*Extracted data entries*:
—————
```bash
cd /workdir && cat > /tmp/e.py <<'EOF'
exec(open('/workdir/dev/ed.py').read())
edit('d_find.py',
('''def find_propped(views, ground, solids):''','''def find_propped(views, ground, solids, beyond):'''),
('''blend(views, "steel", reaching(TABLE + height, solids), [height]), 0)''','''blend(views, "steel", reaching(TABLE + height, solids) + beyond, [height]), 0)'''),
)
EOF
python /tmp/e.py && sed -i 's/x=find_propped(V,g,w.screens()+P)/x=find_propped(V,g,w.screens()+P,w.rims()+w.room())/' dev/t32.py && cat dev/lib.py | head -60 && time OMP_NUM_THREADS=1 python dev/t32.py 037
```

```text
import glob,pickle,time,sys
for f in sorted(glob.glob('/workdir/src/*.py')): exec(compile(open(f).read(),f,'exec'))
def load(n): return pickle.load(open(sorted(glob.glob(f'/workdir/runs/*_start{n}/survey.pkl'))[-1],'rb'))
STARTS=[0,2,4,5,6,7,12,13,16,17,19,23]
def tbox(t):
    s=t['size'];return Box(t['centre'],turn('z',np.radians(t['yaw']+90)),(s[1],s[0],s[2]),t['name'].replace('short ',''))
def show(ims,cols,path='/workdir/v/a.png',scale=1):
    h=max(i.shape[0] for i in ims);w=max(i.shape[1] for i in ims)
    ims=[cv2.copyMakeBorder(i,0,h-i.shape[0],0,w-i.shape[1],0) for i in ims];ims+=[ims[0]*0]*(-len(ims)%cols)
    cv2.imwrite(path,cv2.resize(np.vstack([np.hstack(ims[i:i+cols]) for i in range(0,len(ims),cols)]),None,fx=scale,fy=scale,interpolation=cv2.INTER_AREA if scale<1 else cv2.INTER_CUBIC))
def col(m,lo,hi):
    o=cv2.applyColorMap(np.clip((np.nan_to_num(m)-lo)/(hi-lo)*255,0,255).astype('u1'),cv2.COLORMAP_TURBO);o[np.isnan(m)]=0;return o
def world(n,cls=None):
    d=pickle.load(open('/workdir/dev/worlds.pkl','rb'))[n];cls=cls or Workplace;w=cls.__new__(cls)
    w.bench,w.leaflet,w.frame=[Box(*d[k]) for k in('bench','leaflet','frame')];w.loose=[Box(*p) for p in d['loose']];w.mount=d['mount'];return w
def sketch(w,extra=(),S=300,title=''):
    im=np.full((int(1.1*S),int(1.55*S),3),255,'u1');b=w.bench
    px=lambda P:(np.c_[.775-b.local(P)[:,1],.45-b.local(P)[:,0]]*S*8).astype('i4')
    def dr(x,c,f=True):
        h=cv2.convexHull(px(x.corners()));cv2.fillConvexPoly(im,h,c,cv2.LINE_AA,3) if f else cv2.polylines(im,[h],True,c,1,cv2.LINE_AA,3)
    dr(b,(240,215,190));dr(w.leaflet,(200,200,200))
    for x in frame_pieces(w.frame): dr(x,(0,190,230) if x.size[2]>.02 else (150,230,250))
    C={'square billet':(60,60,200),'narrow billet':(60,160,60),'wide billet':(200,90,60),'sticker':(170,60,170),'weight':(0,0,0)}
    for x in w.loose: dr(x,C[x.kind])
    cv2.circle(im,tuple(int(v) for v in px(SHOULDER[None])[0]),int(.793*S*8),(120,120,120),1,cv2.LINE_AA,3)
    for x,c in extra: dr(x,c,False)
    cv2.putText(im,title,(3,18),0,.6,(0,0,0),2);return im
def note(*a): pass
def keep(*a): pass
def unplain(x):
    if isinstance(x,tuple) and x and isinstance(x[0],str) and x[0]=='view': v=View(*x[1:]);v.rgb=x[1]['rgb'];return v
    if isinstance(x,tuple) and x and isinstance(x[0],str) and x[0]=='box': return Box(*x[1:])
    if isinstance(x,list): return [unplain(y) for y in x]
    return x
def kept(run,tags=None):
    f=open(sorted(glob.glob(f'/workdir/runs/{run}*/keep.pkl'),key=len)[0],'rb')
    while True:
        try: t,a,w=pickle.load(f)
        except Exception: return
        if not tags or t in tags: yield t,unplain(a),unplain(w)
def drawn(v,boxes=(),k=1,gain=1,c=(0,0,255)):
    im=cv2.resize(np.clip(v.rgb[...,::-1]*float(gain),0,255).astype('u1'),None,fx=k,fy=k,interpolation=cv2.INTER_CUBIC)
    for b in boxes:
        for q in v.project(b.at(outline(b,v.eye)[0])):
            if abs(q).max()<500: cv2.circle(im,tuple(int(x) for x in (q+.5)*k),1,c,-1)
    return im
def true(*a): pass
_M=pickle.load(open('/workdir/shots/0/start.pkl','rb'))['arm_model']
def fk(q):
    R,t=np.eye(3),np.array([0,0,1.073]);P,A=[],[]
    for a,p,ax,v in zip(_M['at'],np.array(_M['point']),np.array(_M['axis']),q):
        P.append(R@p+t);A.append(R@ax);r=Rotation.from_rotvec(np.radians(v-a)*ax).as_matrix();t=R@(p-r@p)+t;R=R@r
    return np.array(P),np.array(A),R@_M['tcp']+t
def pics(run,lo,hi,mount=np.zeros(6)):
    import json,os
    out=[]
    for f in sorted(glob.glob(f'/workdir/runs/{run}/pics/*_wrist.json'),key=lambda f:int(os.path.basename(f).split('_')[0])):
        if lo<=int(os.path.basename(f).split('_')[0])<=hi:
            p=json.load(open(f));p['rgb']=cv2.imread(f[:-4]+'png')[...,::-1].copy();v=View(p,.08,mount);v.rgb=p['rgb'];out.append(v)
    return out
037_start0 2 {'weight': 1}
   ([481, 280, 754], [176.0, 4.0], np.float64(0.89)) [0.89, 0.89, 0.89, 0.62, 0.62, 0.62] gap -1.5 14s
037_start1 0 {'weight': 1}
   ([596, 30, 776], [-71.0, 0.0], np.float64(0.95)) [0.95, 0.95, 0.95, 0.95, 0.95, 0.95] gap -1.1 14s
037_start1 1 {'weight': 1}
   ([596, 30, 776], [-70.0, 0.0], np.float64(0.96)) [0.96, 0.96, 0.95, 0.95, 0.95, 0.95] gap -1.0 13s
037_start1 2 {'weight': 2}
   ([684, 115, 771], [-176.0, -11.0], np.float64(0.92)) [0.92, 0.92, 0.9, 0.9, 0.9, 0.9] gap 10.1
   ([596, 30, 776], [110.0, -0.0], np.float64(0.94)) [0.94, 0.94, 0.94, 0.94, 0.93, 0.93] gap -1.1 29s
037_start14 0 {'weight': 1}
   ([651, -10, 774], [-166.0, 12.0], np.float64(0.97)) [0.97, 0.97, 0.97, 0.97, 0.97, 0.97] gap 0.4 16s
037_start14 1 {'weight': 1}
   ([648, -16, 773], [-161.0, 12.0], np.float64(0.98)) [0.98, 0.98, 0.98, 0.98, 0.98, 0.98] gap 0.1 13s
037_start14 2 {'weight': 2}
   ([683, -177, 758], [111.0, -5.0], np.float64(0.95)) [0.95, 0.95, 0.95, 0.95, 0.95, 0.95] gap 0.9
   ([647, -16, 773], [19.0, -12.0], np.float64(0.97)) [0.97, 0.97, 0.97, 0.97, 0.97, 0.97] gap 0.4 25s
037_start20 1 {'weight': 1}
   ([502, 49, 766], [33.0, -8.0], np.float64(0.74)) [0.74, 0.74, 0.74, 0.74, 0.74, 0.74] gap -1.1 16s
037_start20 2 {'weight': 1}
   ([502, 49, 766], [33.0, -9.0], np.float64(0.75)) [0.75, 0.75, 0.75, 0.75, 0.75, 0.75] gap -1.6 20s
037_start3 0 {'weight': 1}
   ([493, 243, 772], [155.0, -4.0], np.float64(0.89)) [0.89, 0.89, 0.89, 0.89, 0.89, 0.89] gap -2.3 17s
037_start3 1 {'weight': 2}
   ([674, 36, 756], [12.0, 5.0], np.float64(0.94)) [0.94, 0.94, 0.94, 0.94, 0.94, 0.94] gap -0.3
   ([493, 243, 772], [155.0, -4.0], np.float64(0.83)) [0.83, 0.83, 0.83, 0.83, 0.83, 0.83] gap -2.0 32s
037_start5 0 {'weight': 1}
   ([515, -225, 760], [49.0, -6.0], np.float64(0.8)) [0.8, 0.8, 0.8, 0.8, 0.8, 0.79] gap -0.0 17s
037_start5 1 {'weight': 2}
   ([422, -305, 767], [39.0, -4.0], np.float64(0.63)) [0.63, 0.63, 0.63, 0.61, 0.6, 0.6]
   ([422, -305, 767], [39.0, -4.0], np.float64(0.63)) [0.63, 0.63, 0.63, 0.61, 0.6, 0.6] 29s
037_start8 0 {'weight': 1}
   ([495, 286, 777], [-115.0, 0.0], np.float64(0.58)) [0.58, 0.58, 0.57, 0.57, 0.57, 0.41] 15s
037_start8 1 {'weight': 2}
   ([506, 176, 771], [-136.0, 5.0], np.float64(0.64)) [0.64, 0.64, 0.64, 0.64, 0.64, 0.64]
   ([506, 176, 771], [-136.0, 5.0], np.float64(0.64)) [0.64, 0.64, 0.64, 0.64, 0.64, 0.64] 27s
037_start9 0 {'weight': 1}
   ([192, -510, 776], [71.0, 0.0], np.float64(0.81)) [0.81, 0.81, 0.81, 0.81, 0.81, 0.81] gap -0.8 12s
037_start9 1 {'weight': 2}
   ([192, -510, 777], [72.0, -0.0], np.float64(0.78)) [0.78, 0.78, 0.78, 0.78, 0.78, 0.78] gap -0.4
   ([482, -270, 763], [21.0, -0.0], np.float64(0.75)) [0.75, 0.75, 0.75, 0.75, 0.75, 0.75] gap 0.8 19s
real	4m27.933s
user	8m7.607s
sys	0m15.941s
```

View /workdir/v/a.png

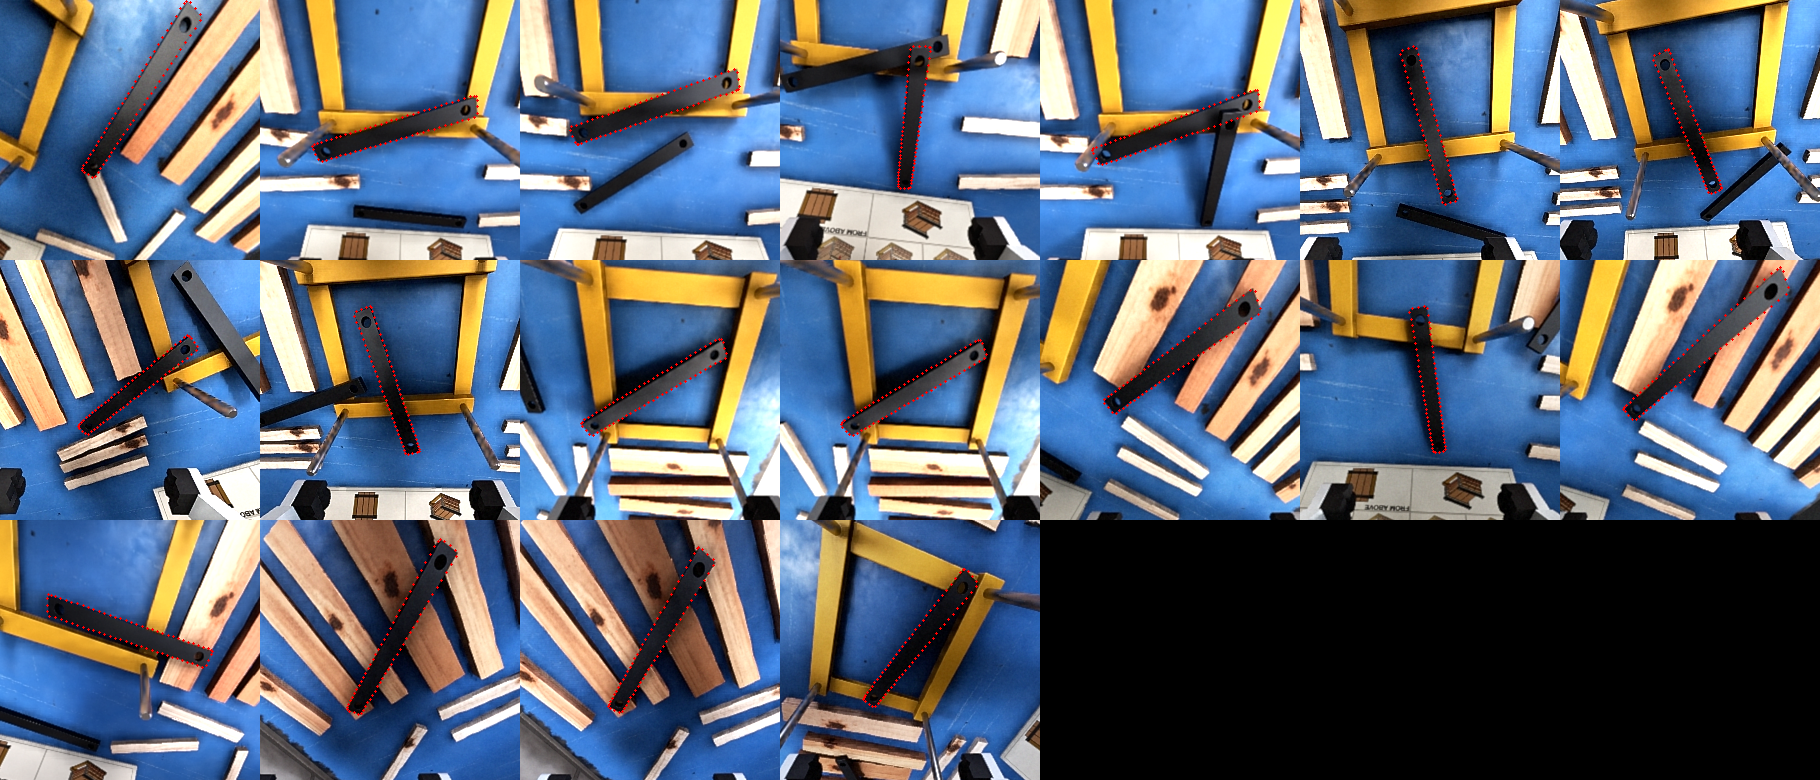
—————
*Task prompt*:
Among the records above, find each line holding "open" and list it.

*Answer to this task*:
exec(open('/workdir/dev/ed.py').read())
for f in sorted(glob.glob('/workdir/src/*.py')): exec(compile(open(f).read(),f,'exec'))
def load(n): return pickle.load(open(sorted(glob.glob(f'/workdir/runs/*_start{n}/survey.pkl'))[-1],'rb'))
    d=pickle.load(open('/workdir/dev/worlds.pkl','rb'))[n];cls=cls or Workplace;w=cls.__new__(cls)
    f=open(sorted(glob.glob(f'/workdir/runs/{run}*/keep.pkl'),key=len)[0],'rb')
_M=pickle.load(open('/workdir/shots/0/start.pkl','rb'))['arm_model']
            p=json.load(open(f));p['rgb']=cv2.imread(f[:-4]+'png')[...,::-1].copy();v=View(p,.08,mount);v.rgb=p['rgb'];out.append(v)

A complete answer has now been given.